Это бывало так, словно я оказывалась чужестранкой в незнакомой стране и меня там радушно принимали, и я чувствовала себя как дома, и участвовала во всех праздниках, присутствовала на крестинах, свадьбах, похоронах, меня приглашали на банкеты, на концерты, на дни рождения, и вдруг мне становилось ясно, что говорим мы на разных языках, и вообще все это лишь вежливая игра.
Что же мешало мне, не впускало туда? Сколько раз меня вводили или я входила сама в полную людей комнату с искренним желанием смешаться с ними, стать одной из них. Но страхи мои оказывались сильнее моего желания, и в результате этой борьбы чувств я убегала. Только однажды я дала процессу обратный ход и тогда испытала, каково быть отторгнутой и оставленной теми, кто болтал и смеялся, вполне довольный общением друг с другом. Да, из этих заколдованных кругов я выходила сама, но выходила потому, что чувствовала, что круг этот как бы обнесен электрической оградой против воров и я не могу пересечь эту линию, не могу пренебречь ею. А мне страстно хотелось быть частью каждой яркой, радостной минуты, каждым мгновением жизни; хотелось быть смеющейся и плачущей женщиной, женщиной, которую страстно целуют; женщиной, которой прикалывают цветок на платье, женщиной, которой помогают подняться в автобус; женщиной, которая склоняется из окна, женщиной, которая выходит замуж и рожает детей.
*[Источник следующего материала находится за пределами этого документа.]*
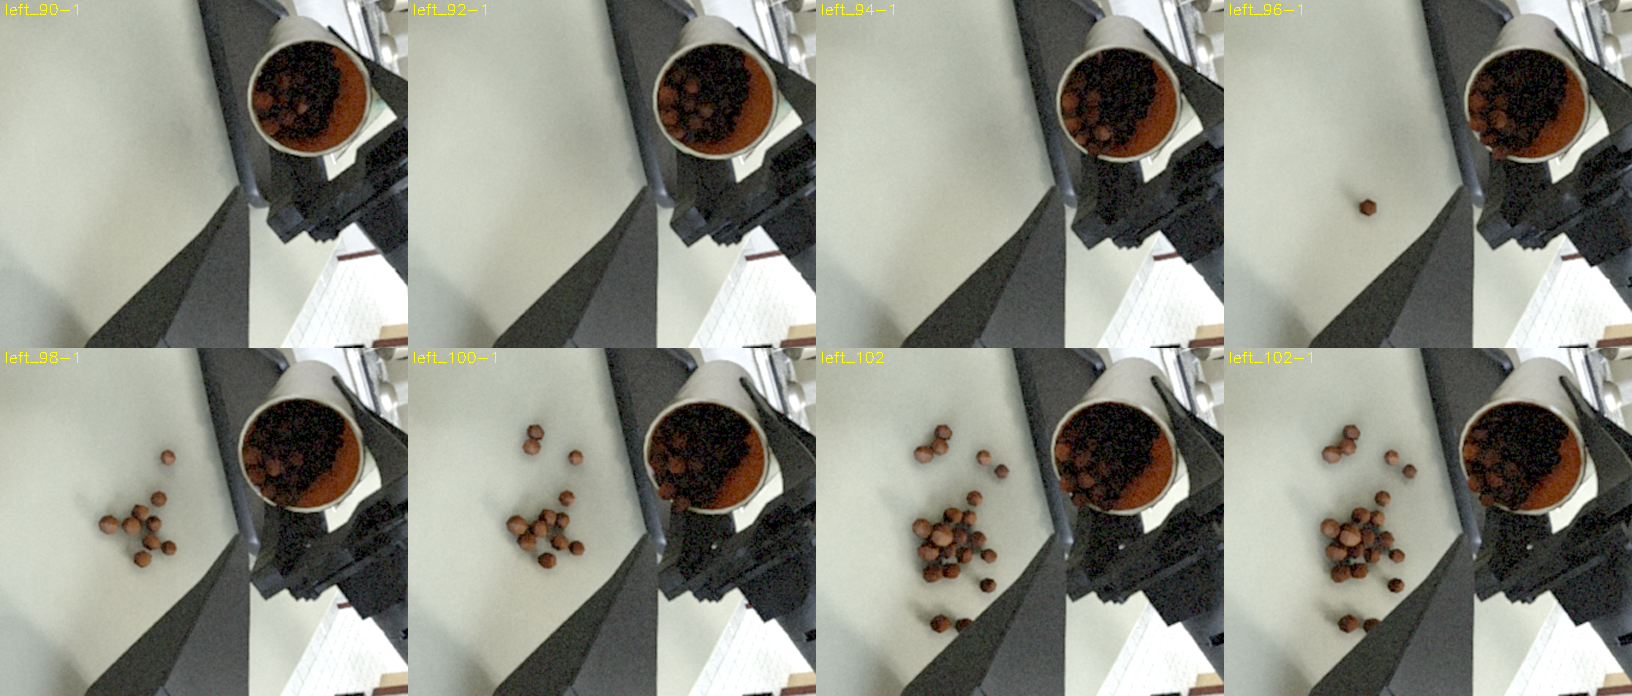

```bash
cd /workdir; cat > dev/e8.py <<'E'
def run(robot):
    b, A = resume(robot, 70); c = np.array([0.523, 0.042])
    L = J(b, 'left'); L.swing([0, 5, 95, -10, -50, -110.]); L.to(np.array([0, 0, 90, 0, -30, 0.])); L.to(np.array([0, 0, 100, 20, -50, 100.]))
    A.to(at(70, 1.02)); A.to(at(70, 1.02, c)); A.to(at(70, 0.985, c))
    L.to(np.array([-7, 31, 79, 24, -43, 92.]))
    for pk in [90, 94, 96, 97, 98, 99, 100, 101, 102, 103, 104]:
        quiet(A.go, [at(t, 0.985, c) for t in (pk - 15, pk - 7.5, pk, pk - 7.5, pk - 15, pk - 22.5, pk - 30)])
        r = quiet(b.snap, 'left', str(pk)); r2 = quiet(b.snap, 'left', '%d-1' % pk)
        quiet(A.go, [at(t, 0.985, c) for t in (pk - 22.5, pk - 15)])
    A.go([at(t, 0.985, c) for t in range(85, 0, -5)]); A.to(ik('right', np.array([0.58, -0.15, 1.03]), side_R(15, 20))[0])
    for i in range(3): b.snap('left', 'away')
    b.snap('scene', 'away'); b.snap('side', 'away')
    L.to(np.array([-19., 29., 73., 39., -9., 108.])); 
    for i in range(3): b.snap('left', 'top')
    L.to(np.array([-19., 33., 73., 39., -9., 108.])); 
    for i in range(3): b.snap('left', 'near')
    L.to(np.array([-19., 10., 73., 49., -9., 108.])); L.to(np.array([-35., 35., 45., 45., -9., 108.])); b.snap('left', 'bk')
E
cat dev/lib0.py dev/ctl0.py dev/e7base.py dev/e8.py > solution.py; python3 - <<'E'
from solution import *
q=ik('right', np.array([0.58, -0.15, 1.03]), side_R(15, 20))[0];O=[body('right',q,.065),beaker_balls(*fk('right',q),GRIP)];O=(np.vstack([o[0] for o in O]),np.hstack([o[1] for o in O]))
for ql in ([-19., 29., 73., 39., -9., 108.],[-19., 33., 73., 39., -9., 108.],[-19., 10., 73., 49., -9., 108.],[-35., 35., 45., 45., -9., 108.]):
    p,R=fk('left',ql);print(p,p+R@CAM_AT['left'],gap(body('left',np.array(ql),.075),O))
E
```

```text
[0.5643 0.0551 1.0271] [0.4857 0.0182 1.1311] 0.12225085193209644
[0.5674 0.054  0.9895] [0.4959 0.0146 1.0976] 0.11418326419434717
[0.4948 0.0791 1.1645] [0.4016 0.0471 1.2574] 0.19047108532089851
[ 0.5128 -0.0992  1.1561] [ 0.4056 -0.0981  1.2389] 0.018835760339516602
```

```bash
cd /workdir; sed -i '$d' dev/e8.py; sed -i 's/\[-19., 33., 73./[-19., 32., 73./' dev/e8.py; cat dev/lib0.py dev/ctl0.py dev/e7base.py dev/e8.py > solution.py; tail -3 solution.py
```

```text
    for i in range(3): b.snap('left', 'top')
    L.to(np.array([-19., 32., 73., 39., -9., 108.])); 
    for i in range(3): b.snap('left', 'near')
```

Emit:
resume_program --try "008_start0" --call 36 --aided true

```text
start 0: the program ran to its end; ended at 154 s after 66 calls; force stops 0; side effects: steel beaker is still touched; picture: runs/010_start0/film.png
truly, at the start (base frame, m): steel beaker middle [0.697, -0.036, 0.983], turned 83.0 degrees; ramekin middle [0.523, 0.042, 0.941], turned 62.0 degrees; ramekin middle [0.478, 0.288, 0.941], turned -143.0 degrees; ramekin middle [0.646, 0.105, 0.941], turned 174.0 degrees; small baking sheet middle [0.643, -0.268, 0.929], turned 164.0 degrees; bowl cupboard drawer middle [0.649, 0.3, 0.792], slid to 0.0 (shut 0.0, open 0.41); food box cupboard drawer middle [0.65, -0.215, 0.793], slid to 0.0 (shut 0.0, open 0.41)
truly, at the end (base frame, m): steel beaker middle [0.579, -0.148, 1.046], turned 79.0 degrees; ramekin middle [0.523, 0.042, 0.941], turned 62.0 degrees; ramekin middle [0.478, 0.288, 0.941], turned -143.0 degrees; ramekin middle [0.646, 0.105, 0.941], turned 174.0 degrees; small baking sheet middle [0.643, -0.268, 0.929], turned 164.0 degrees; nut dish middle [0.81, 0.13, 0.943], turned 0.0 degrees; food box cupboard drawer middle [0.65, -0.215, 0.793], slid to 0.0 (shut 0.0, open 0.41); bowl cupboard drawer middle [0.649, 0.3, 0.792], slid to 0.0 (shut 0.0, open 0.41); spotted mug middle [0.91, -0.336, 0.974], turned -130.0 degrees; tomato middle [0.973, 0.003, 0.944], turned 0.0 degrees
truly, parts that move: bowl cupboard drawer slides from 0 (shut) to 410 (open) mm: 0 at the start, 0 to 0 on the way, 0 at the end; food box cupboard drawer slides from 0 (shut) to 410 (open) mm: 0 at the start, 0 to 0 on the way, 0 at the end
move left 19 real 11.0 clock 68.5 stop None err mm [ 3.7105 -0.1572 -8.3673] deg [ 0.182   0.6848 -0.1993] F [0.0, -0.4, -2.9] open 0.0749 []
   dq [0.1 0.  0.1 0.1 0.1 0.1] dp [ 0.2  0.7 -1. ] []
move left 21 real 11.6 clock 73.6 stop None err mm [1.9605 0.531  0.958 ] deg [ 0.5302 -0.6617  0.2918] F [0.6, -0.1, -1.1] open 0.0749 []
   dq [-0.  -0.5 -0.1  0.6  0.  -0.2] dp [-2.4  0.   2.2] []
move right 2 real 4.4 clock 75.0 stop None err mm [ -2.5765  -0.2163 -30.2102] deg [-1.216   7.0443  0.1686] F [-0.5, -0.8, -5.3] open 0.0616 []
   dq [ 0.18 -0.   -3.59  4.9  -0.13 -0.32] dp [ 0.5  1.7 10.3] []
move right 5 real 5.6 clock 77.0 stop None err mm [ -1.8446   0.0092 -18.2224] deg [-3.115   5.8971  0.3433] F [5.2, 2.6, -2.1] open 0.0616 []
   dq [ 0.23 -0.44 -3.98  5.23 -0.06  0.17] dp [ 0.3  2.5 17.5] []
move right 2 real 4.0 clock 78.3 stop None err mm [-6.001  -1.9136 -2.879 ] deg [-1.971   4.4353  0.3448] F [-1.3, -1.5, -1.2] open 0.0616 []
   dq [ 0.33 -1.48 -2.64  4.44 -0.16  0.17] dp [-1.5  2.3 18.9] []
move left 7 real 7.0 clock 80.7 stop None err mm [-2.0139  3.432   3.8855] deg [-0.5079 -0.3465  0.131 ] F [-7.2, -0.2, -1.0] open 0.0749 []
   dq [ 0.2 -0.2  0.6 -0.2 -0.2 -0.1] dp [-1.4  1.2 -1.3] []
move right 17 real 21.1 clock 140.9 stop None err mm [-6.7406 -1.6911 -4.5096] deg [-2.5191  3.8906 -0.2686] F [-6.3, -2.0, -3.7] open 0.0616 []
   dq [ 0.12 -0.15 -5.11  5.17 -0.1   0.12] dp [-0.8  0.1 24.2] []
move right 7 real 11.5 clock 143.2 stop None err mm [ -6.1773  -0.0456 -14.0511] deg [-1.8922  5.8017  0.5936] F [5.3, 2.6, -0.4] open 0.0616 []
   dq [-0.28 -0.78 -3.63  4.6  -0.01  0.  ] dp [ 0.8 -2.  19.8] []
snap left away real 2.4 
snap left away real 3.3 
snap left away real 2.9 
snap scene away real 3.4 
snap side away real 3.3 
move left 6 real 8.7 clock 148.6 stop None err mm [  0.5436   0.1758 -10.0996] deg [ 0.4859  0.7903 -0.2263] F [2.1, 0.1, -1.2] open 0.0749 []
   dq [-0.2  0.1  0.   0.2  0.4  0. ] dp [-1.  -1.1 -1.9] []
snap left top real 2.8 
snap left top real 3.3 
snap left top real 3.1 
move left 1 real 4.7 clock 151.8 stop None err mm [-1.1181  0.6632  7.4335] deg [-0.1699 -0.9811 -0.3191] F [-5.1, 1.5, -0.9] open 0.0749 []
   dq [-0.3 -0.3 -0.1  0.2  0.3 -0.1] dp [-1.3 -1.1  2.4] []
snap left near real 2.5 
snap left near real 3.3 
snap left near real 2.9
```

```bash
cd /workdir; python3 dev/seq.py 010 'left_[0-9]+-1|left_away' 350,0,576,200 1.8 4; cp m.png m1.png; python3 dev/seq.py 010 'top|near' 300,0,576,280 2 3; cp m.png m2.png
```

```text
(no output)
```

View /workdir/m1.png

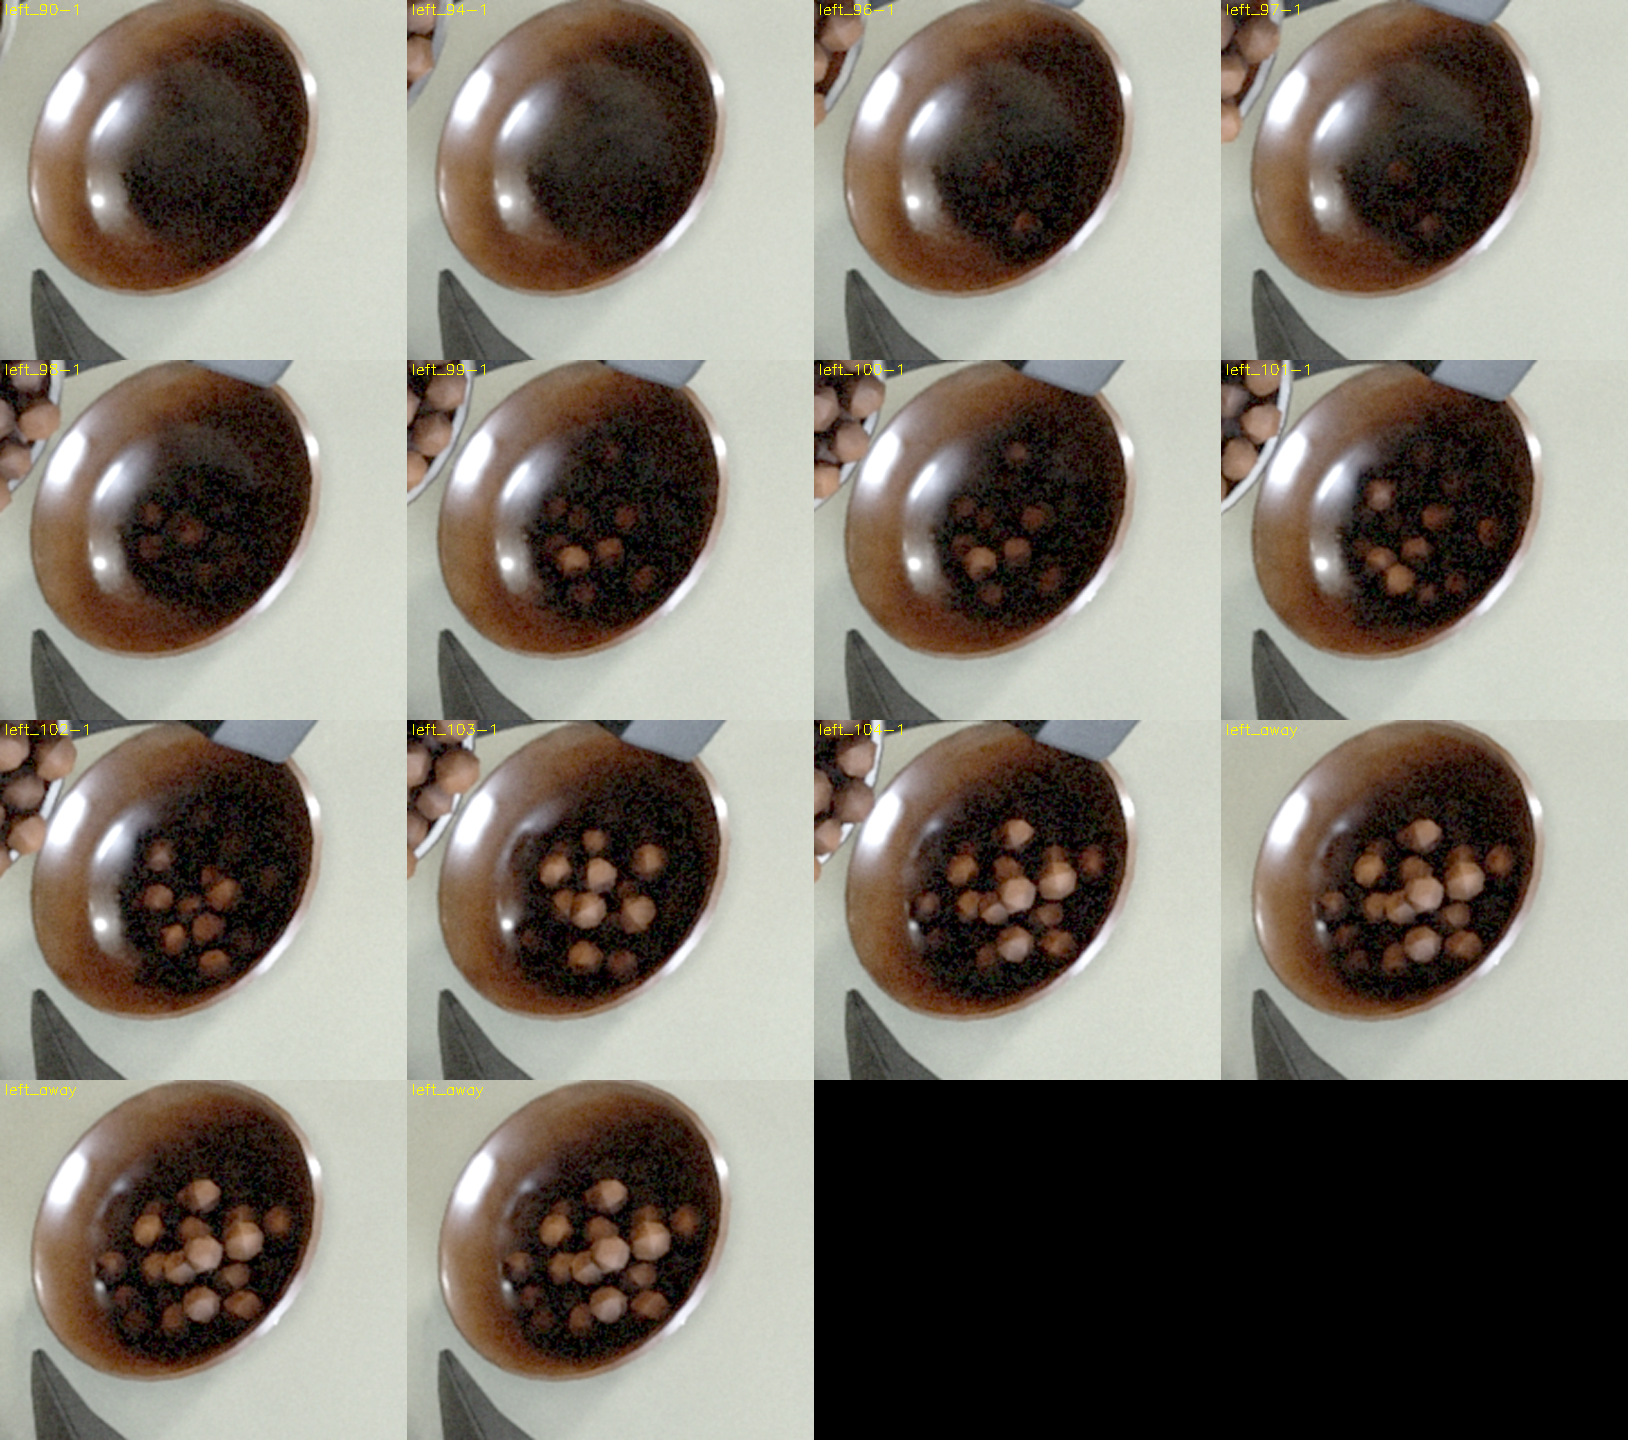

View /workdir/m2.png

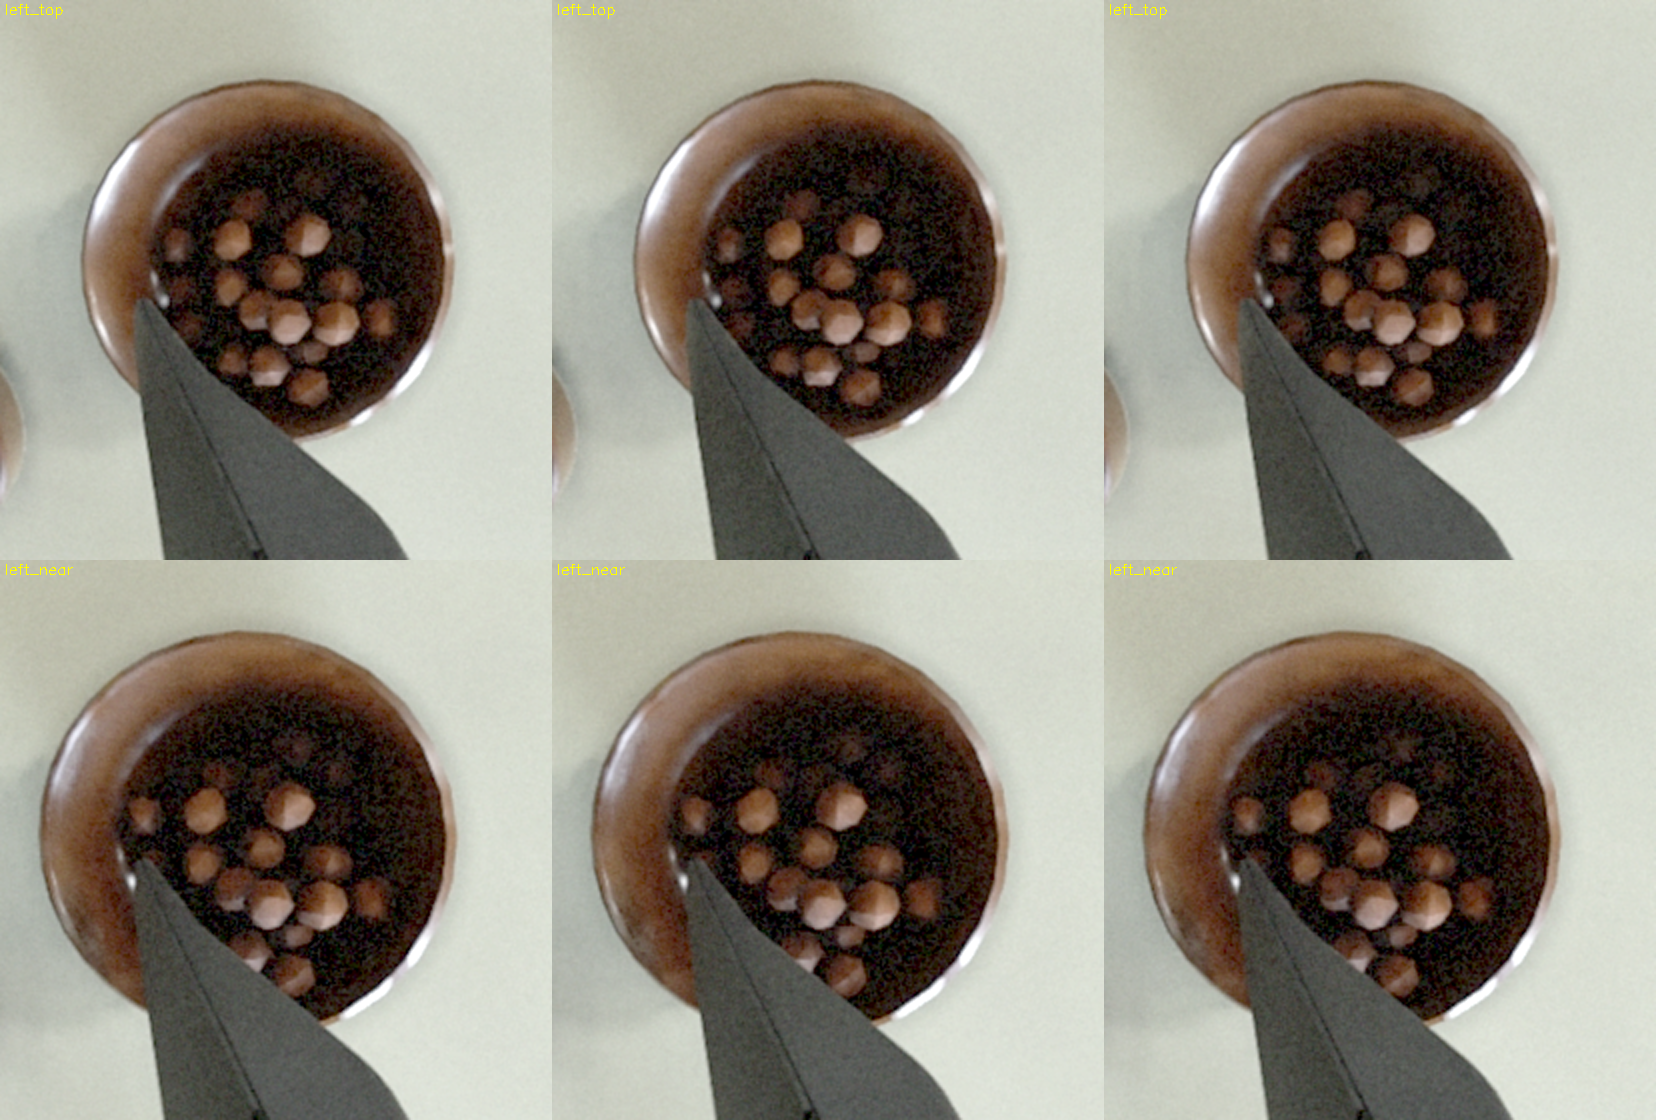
Героем этой книги может быть человеческая душа, но это одиссея странствий из внутреннего мира во внешний, и герой книги — сам Генри, разгоняющий мглу робости и одиночества, таскающий меня из улицы в улицу и держащий меня в кафе, пока не придет рассвет.
До встречи с ним я думала, что искусство — рай, неземное блаженство, не имеющее отношения к человеческой жизни; только искусство может превратить боль в абстракцию.
Но есть другой, мужской путь преодоления боли — поставить искусство и пространство, и время, и философию, и историю между собой и жизнью.
Искусство — это рецепт здравомыслия и утешения пред ужасами и страданиями человеческой жизни.
Я приготовилась снова посетить доктора Альенди. Он по-прежнему неумолимый допросчик. Чувствует, что во мне имеется какой-то секрет. Тема моего побега его не удовлетворяет. Я вижу, что нечто во мне не поддается его определениям. А меня пугает его скальпель. Я живу и живу, сама выбрала именно такую жизнь. Его интересует та встреча на концерте, когда он показался мне печальным и встревоженным. Как я себе это объяснила? Что у него финансовые затруднения? Или не удается работа? Или заботят сердечные волнения?